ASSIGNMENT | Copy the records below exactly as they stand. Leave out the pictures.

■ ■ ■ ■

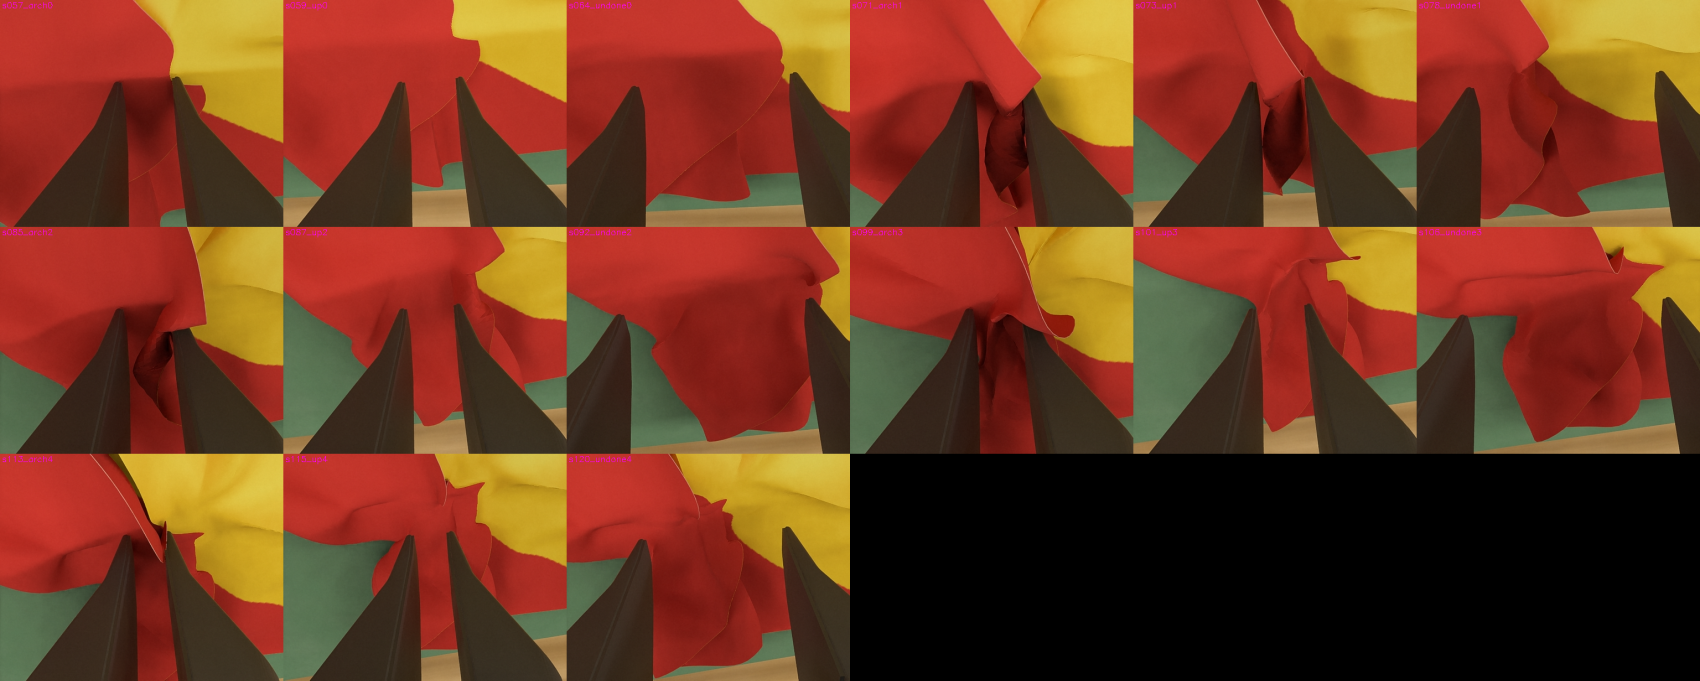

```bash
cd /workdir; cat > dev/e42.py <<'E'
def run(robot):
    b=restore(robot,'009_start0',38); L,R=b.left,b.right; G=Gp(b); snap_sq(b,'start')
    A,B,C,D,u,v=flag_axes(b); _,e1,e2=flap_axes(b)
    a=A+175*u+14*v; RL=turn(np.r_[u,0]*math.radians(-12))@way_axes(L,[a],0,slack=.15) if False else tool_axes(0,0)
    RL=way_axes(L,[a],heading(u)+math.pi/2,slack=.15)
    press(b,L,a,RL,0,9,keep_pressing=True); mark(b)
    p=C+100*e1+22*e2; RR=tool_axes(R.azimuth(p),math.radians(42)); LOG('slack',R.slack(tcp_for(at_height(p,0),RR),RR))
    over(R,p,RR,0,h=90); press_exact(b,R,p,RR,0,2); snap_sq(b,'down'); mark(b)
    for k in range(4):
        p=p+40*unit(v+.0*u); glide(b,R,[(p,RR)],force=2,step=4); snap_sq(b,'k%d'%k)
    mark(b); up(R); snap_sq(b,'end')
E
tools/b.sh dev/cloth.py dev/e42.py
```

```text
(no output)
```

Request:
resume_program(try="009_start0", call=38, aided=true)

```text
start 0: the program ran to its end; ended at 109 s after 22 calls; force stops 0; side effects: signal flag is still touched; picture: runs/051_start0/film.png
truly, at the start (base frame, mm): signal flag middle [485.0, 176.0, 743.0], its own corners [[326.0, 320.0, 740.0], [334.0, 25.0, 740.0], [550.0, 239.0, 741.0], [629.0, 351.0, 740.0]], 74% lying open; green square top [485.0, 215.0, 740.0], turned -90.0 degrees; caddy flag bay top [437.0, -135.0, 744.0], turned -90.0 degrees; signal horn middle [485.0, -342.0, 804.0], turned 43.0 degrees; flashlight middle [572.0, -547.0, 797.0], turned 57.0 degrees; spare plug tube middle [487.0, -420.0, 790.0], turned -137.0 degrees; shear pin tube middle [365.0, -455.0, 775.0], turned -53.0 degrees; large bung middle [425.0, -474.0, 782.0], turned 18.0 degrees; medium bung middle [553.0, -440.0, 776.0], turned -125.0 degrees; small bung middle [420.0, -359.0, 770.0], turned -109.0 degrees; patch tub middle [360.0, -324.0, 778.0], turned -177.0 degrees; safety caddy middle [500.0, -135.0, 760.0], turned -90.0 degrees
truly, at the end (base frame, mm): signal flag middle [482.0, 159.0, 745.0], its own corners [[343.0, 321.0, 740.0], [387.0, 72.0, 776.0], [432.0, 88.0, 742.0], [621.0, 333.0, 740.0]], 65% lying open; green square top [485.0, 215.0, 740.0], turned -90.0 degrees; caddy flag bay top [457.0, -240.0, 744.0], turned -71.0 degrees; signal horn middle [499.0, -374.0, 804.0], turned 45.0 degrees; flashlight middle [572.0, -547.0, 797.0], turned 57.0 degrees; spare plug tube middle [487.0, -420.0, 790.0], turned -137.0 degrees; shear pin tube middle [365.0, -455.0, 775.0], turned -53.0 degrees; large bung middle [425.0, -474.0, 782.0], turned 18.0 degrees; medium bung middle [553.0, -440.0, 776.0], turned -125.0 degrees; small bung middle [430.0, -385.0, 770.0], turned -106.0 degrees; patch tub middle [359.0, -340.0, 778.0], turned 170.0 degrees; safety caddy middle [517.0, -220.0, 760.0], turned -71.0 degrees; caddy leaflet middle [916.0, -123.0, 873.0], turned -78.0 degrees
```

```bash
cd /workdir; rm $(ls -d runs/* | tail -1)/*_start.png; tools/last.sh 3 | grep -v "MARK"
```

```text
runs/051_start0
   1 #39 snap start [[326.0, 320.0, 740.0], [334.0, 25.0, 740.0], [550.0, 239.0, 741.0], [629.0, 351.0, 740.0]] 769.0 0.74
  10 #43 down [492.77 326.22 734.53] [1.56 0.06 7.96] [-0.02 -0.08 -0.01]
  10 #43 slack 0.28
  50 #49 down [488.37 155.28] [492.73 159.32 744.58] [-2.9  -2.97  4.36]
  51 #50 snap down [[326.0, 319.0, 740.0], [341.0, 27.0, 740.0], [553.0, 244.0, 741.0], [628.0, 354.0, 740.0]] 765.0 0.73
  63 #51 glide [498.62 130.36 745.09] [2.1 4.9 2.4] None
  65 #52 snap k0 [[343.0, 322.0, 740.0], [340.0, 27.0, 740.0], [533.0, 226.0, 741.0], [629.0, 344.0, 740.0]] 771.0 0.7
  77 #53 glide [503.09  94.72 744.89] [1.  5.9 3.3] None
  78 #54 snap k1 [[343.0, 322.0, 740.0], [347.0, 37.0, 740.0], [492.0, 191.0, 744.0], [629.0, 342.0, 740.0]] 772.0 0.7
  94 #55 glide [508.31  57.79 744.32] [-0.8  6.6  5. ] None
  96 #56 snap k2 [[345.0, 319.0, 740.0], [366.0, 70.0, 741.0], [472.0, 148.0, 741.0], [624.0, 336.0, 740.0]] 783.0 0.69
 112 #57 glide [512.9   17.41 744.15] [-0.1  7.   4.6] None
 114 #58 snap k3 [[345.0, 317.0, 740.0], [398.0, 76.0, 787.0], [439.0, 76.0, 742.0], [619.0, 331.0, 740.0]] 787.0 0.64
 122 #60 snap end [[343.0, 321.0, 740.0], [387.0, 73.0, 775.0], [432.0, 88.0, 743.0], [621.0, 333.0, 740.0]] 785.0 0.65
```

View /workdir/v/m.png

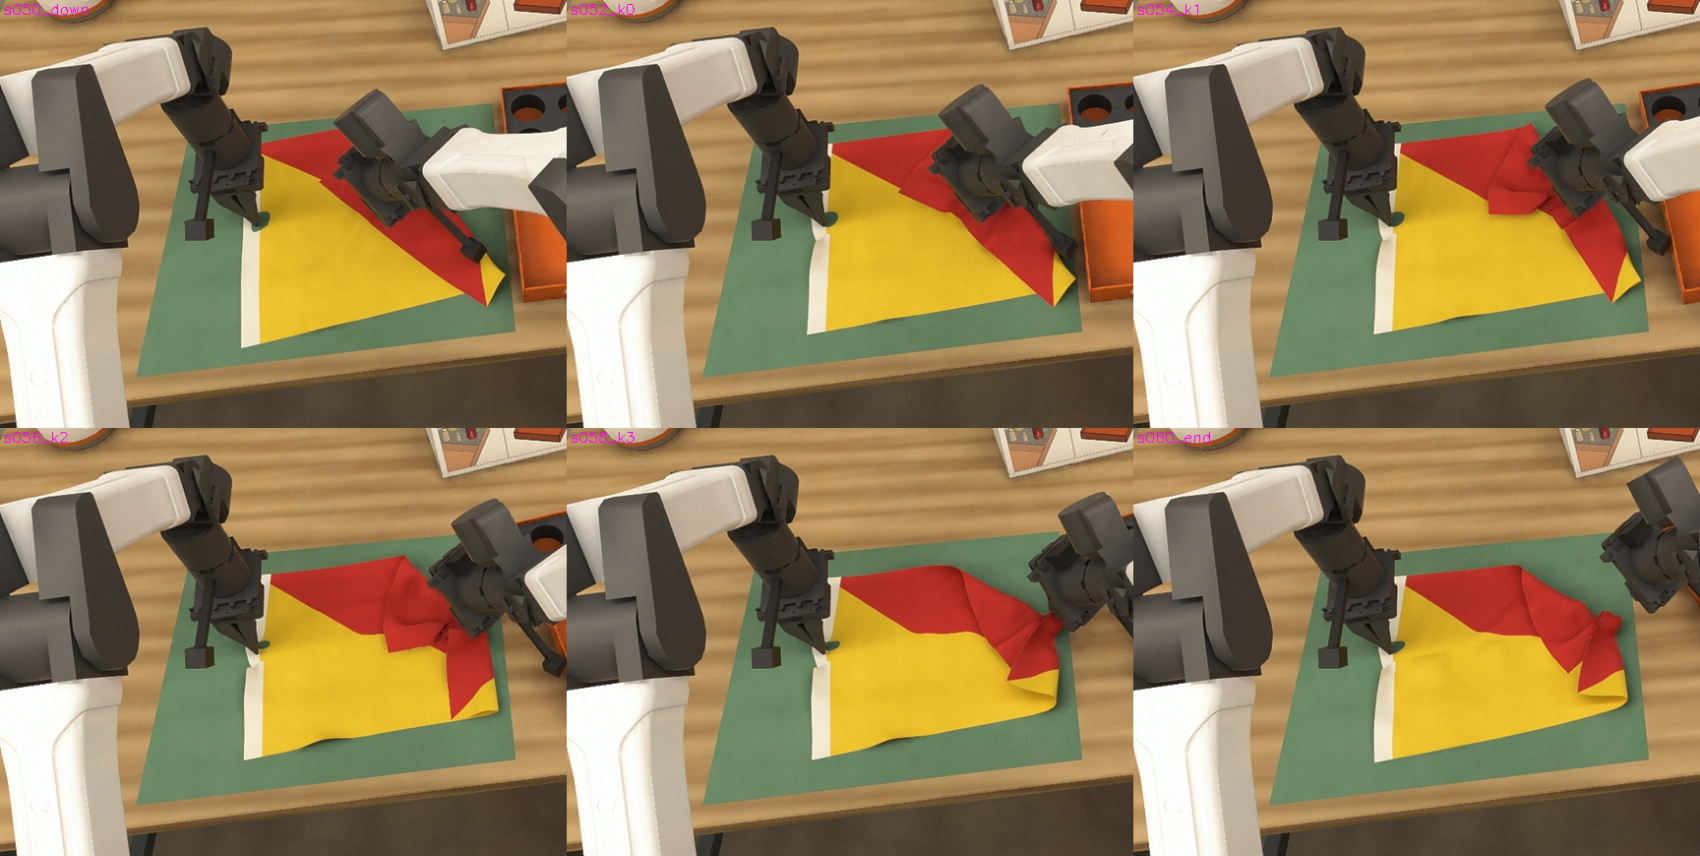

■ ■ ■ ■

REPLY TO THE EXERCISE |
```bash
cd /workdir; cat > dev/e42.py <<'E'
def run(robot):
    b=restore(robot,'009_start0',38); L,R=b.left,b.right; G=Gp(b); snap_sq(b,'start')
    A,B,C,D,u,v=flag_axes(b); _,e1,e2=flap_axes(b)
    a=A+175*u+14*v; RL=turn(np.r_[u,0]*math.radians(-12))@way_axes(L,[a],0,slack=.15) if False else tool_axes(0,0)
    RL=way_axes(L,[a],heading(u)+math.pi/2,slack=.15)
    press(b,L,a,RL,0,9,keep_pressing=True); mark(b)
    p=C+100*e1+22*e2; RR=tool_axes(R.azimuth(p),math.radians(42)); LOG('slack',R.slack(tcp_for(at_height(p,0),RR),RR))
    over(R,p,RR,0,h=90); press_exact(b,R,p,RR,0,2); snap_sq(b,'down'); mark(b)
    for k in range(4):
        p=p+40*unit(v+.0*u); glide(b,R,[(p,RR)],force=2,step=4); snap_sq(b,'k%d'%k)
    mark(b); up(R); snap_sq(b,'end')
E
tools/b.sh dev/cloth.py dev/e42.py
```

```text
(no output)
```

Request:
resume_program(try="009_start0", call=38, aided=true)

```text
start 0: the program ran to its end; ended at 109 s after 22 calls; force stops 0; side effects: signal flag is still touched; picture: runs/051_start0/film.png
truly, at the start (base frame, mm): signal flag middle [485.0, 176.0, 743.0], its own corners [[326.0, 320.0, 740.0], [334.0, 25.0, 740.0], [550.0, 239.0, 741.0], [629.0, 351.0, 740.0]], 74% lying open; green square top [485.0, 215.0, 740.0], turned -90.0 degrees; caddy flag bay top [437.0, -135.0, 744.0], turned -90.0 degrees; signal horn middle [485.0, -342.0, 804.0], turned 43.0 degrees; flashlight middle [572.0, -547.0, 797.0], turned 57.0 degrees; spare plug tube middle [487.0, -420.0, 790.0], turned -137.0 degrees; shear pin tube middle [365.0, -455.0, 775.0], turned -53.0 degrees; large bung middle [425.0, -474.0, 782.0], turned 18.0 degrees; medium bung middle [553.0, -440.0, 776.0], turned -125.0 degrees; small bung middle [420.0, -359.0, 770.0], turned -109.0 degrees; patch tub middle [360.0, -324.0, 778.0], turned -177.0 degrees; safety caddy middle [500.0, -135.0, 760.0], turned -90.0 degrees
truly, at the end (base frame, mm): signal flag middle [482.0, 159.0, 745.0], its own corners [[343.0, 321.0, 740.0], [387.0, 72.0, 776.0], [432.0, 88.0, 742.0], [621.0, 333.0, 740.0]], 65% lying open; green square top [485.0, 215.0, 740.0], turned -90.0 degrees; caddy flag bay top [457.0, -240.0, 744.0], turned -71.0 degrees; signal horn middle [499.0, -374.0, 804.0], turned 45.0 degrees; flashlight middle [572.0, -547.0, 797.0], turned 57.0 degrees; spare plug tube middle [487.0, -420.0, 790.0], turned -137.0 degrees; shear pin tube middle [365.0, -455.0, 775.0], turned -53.0 degrees; large bung middle [425.0, -474.0, 782.0], turned 18.0 degrees; medium bung middle [553.0, -440.0, 776.0], turned -125.0 degrees; small bung middle [430.0, -385.0, 770.0], turned -106.0 degrees; patch tub middle [359.0, -340.0, 778.0], turned 170.0 degrees; safety caddy middle [517.0, -220.0, 760.0], turned -71.0 degrees; caddy leaflet middle [916.0, -123.0, 873.0], turned -78.0 degrees
```

```bash
cd /workdir; rm $(ls -d runs/* | tail -1)/*_start.png; tools/last.sh 3 | grep -v "MARK"
```

```text
runs/051_start0
   1 #39 snap start [[326.0, 320.0, 740.0], [334.0, 25.0, 740.0], [550.0, 239.0, 741.0], [629.0, 351.0, 740.0]] 769.0 0.74
  10 #43 down [492.77 326.22 734.53] [1.56 0.06 7.96] [-0.02 -0.08 -0.01]
  10 #43 slack 0.28
  50 #49 down [488.37 155.28] [492.73 159.32 744.58] [-2.9  -2.97  4.36]
  51 #50 snap down [[326.0, 319.0, 740.0], [341.0, 27.0, 740.0], [553.0, 244.0, 741.0], [628.0, 354.0, 740.0]] 765.0 0.73
  63 #51 glide [498.62 130.36 745.09] [2.1 4.9 2.4] None
  65 #52 snap k0 [[343.0, 322.0, 740.0], [340.0, 27.0, 740.0], [533.0, 226.0, 741.0], [629.0, 344.0, 740.0]] 771.0 0.7
  77 #53 glide [503.09  94.72 744.89] [1.  5.9 3.3] None
  78 #54 snap k1 [[343.0, 322.0, 740.0], [347.0, 37.0, 740.0], [492.0, 191.0, 744.0], [629.0, 342.0, 740.0]] 772.0 0.7
  94 #55 glide [508.31  57.79 744.32] [-0.8  6.6  5. ] None
  96 #56 snap k2 [[345.0, 319.0, 740.0], [366.0, 70.0, 741.0], [472.0, 148.0, 741.0], [624.0, 336.0, 740.0]] 783.0 0.69
 112 #57 glide [512.9   17.41 744.15] [-0.1  7.   4.6] None
 114 #58 snap k3 [[345.0, 317.0, 740.0], [398.0, 76.0, 787.0], [439.0, 76.0, 742.0], [619.0, 331.0, 740.0]] 787.0 0.64
 122 #60 snap end [[343.0, 321.0, 740.0], [387.0, 73.0, 775.0], [432.0, 88.0, 743.0], [621.0, 333.0, 740.0]] 785.0 0.65
```

View /workdir/v/m.png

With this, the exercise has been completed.